The photo and video editing applications are straightforward enough. Lining the top of the window in the photo editing utility are icons that invoke an automatic picture-cleanup macro, plus basic tools for cropping and for adjusting contrast, color saturation, poor lighting, and red-eye problems. In the video editing tool, a timeline along the bottom displays thumbnails of still images pulled from the video's frames; you can put in music and do basic editing, including adding text and credits. Along the right edge, in both applications, a more-detailed set of menus let you make more-specific adjustments. But just getting into the editing apps was a chore: I had to first permit the program to find, index, and generate a metadata database entry for all the photos and/or videos that I wanted to work with--a slow process.

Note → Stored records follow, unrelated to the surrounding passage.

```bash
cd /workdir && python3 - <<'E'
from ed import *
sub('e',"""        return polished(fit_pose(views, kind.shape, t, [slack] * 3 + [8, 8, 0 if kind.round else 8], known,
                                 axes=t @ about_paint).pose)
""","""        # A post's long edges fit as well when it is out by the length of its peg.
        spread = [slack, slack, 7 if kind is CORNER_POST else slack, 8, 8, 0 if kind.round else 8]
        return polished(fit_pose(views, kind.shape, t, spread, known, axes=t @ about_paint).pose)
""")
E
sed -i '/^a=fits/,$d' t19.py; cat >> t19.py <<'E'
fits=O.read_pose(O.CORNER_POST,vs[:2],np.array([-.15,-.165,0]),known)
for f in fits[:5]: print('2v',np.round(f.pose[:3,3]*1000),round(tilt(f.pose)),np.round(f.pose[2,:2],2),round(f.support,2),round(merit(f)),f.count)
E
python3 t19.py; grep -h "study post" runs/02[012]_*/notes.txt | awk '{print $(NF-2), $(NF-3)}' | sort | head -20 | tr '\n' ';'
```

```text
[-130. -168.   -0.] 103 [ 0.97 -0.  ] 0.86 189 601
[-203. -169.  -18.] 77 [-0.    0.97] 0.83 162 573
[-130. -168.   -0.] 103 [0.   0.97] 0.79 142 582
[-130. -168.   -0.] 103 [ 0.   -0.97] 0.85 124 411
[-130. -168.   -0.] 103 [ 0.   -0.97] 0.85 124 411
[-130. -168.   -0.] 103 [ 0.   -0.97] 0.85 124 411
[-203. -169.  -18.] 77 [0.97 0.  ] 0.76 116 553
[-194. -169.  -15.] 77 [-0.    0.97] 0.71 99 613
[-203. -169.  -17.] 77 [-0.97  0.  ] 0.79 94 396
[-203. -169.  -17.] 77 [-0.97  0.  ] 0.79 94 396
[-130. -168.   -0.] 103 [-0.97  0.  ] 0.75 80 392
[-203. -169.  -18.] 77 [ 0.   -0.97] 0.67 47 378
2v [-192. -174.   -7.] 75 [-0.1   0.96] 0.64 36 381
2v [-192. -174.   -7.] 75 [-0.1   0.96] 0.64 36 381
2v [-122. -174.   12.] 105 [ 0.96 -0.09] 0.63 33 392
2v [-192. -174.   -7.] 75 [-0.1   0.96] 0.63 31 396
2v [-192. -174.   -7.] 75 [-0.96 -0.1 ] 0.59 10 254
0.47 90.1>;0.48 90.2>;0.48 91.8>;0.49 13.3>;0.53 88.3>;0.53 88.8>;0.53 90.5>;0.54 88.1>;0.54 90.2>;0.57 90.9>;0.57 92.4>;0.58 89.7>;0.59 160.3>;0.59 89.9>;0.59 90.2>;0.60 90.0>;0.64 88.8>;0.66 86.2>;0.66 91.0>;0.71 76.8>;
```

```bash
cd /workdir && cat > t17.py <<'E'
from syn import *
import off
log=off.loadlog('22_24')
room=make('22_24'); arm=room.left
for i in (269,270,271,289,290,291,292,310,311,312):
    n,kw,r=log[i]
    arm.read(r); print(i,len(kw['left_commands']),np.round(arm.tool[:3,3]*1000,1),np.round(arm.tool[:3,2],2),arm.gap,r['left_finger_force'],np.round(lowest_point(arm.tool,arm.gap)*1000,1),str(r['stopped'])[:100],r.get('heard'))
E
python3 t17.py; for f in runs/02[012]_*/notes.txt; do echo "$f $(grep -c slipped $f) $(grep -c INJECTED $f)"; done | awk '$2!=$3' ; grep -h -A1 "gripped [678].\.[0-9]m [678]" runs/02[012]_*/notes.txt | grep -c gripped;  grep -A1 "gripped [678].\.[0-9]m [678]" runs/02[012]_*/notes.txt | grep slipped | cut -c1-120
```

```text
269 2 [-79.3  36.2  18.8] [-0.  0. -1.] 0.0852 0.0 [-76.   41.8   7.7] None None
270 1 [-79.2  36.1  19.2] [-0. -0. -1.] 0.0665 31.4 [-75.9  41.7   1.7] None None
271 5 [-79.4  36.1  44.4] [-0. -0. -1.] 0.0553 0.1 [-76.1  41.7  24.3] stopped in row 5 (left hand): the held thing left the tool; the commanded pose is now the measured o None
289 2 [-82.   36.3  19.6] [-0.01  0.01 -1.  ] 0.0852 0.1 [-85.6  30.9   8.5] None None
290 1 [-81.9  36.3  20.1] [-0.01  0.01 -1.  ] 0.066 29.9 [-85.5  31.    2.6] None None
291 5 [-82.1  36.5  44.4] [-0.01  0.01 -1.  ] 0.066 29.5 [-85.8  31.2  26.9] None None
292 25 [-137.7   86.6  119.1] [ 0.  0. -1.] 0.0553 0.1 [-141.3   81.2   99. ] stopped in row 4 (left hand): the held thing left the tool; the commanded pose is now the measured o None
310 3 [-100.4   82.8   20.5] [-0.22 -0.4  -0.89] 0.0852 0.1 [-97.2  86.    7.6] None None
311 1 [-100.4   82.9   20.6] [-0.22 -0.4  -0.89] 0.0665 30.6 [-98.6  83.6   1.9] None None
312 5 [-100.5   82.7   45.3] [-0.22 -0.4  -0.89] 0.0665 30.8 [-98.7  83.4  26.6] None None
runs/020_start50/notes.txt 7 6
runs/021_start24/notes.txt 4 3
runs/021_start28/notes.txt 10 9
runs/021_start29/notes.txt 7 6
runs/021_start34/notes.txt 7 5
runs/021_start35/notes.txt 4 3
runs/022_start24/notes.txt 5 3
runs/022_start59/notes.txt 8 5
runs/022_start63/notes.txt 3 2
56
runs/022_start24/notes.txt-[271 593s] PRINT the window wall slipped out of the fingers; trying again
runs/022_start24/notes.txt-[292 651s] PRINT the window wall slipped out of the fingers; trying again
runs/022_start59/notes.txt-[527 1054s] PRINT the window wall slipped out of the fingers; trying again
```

The DVD Factory program lets you burn your produced videos to a recordable DVD, complete with custom on-screen menus. And the Corel WinDVD player, in theory, can play back files in most video formats or discs. I found that it typically played XviD-encoded AVI files both upside down and reversed left-to-right, so watching these files play was like watching TV while hanging upside down looking at the screen in a mirror.
The suite's stated minimum system requirements--a dual-core CPU, 2GB of RAM, a 256MB graphics board--far exceed what I would expect to need for a low- to intermediate-level media suite. I tested Digital Studio on both a very high end workstation and a four-year-old homebuilt computer, and, oddly enough, it was more responsive on the latter (the older PC), though I wasn't thrilled with the performance on either machine.